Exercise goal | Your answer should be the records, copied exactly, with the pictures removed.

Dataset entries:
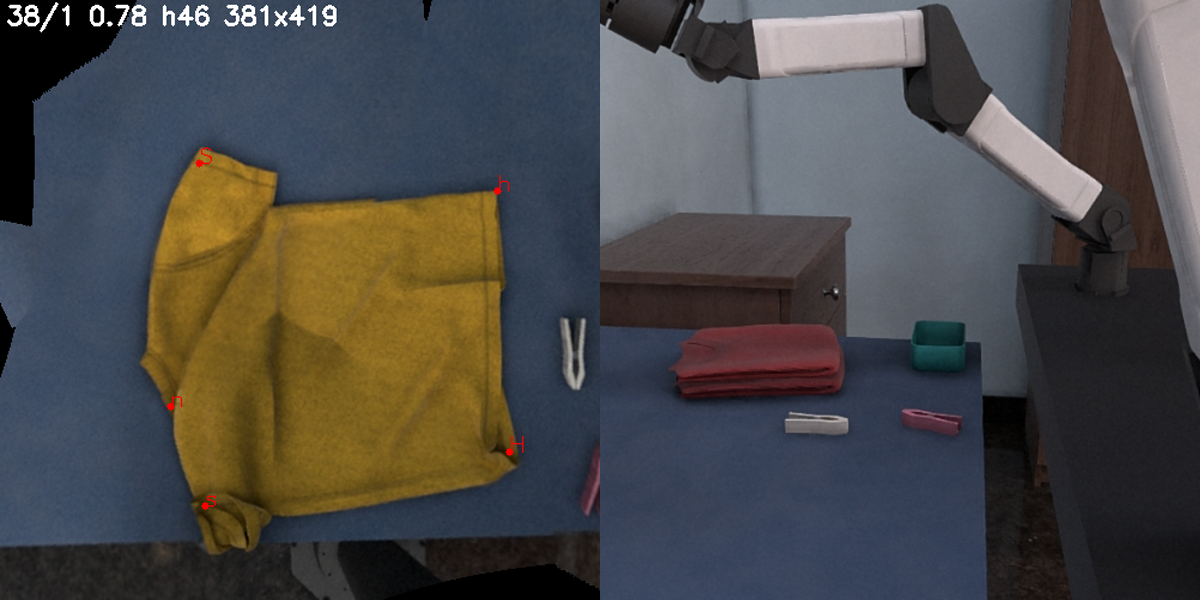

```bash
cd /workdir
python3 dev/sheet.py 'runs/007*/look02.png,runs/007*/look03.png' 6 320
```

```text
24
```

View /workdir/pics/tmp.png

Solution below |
```bash
cd /workdir
python3 dev/sheet.py 'runs/007*/look02.png,runs/007*/look03.png' 6 320
```

```text
24
```

View /workdir/pics/tmp.png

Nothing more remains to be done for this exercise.